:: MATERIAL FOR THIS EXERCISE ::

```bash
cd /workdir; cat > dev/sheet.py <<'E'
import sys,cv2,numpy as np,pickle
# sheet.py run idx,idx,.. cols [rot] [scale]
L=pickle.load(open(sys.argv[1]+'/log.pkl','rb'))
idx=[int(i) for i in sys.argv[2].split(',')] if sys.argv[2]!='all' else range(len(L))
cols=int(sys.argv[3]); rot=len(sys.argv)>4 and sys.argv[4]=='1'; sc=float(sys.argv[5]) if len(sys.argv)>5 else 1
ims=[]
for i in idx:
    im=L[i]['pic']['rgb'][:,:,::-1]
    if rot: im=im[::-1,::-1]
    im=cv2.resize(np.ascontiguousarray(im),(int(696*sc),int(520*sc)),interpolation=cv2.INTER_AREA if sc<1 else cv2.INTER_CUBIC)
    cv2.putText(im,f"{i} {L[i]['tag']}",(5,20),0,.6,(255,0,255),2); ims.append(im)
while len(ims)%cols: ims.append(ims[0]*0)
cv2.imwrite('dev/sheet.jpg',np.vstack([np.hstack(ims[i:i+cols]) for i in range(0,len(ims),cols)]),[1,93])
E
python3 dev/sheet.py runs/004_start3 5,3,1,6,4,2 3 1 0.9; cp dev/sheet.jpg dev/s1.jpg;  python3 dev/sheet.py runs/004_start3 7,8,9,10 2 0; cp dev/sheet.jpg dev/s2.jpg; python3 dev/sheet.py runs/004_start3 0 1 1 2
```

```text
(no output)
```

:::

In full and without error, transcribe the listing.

```bash
cd /workdir; cat > dev/sheet.py <<'E'
import sys,cv2,numpy as np,pickle
# sheet.py run idx,idx,.. cols [rot] [scale]
L=pickle.load(open(sys.argv[1]+'/log.pkl','rb'))
idx=[int(i) for i in sys.argv[2].split(',')] if sys.argv[2]!='all' else range(len(L))
cols=int(sys.argv[3]); rot=len(sys.argv)>4 and sys.argv[4]=='1'; sc=float(sys.argv[5]) if len(sys.argv)>5 else 1
ims=[]
for i in idx:
    im=L[i]['pic']['rgb'][:,:,::-1]
    if rot: im=im[::-1,::-1]
    im=cv2.resize(np.ascontiguousarray(im),(int(696*sc),int(520*sc)),interpolation=cv2.INTER_AREA if sc<1 else cv2.INTER_CUBIC)
    cv2.putText(im,f"{i} {L[i]['tag']}",(5,20),0,.6,(255,0,255),2); ims.append(im)
while len(ims)%cols: ims.append(ims[0]*0)
cv2.imwrite('dev/sheet.jpg',np.vstack([np.hstack(ims[i:i+cols]) for i in range(0,len(ims),cols)]),[1,93])
E
python3 dev/sheet.py runs/004_start3 5,3,1,6,4,2 3 1 0.9; cp dev/sheet.jpg dev/s1.jpg;  python3 dev/sheet.py runs/004_start3 7,8,9,10 2 0; cp dev/sheet.jpg dev/s2.jpg; python3 dev/sheet.py runs/004_start3 0 1 1 2
```

```text
(no output)
```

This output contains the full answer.